To report the clinical, neuroimaging, and antibody associations in patients with autoimmune encephalitis (AE) and thymoma.

A retrospective cohort study of 43 patients was conducted. Antibody determination and immunoprecipitation to characterize novel antigens were performed using reported techniques.

Patients’ median age was 52 years (range 23-88 years). Forty (93%) had neuronal surface antibodies gamma-aminobutyric acid receptor A (GABA

R) (15), amino-3-hydroxy-5-methyl-4-isoxazolepropionic acid receptor (AMPAR) (13), contactin-associated protein-like 2 (CASPR2) (4), leucine-rich, glioma inactivated 1 (LGI1) (3), glycine receptor (GlyR) (3), and unknown antigens (2). Concurrent antibodies against intracellular antigens occurred in 13 (30%; 9 anti-collapsin response mediator protein 5 [CRMP5]) and were more frequent in anti-AMPAR encephalitis (54% vs 20%;

= 0.037). The most common clinical presentation was encephalitis with multiple T2/fluid-attenuated inversion recovery hyperintense lesions in 23 ( AE and occurred more frequently in Japanese patients.

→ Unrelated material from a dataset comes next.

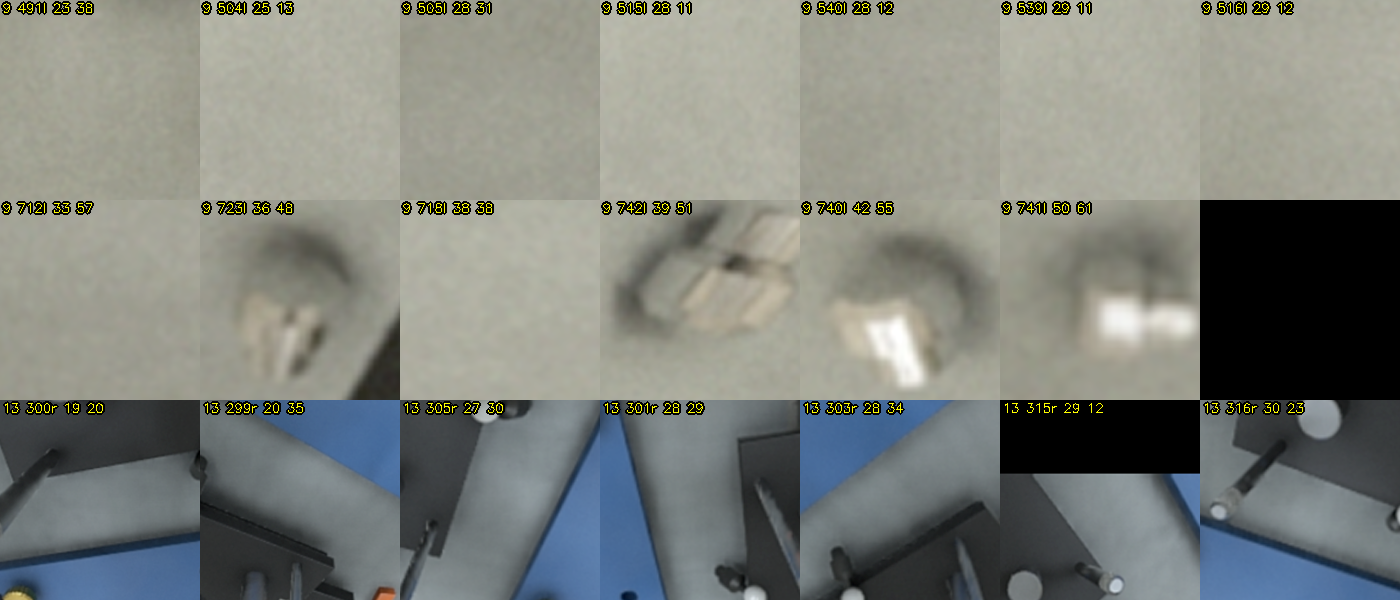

AE in patients with thymoma include several clinical-radiologic syndromes that vary according to the associated antibodies. Anti-GABAAR encephalitis was the most frequent AE and occurred more frequently in Japanese patients.

To evaluate the aryl hydrocarbon receptor (AHR)-dependent transforming growth factor alpha (TGF-α)/vascular endothelial growth factor B (VEGF-B) ratio, which regulates the effects of metabolic, dietary, and microbial factors on acute and chronic CNS inflammation, as a potential marker in multiple sclerosis (MS).

TGF-α, VEGF-B, and AHR agonistic activity were determined in serum of 252 patients with relapsing-remitting (RR) MS, primary and secondary progressive MS, as well as during active disease (clinically isolated syndrome [CIS] and RRMS relapse).

The TGF-α/VEGF-B ratio and AHR agonistic activity were decreased in all MS subgroups with a stable disease course as compared to controls. Pomalidomide supplier During active CNS inflammation in CIS and RRMS relapse, the TGF-α/VEGF-B ratio and AHR agonistic activity were increased. Conversely, in patients with minimal clinical impairment despite long-standing disease, the TGF-α/VEGF-B ratio and AHR agonistic activity were unaltered. Finally, the TGF-α/VEGF-B ratio and AHR agonistic activity correlated with neurologic impairment and time to conversion from CIS to MS.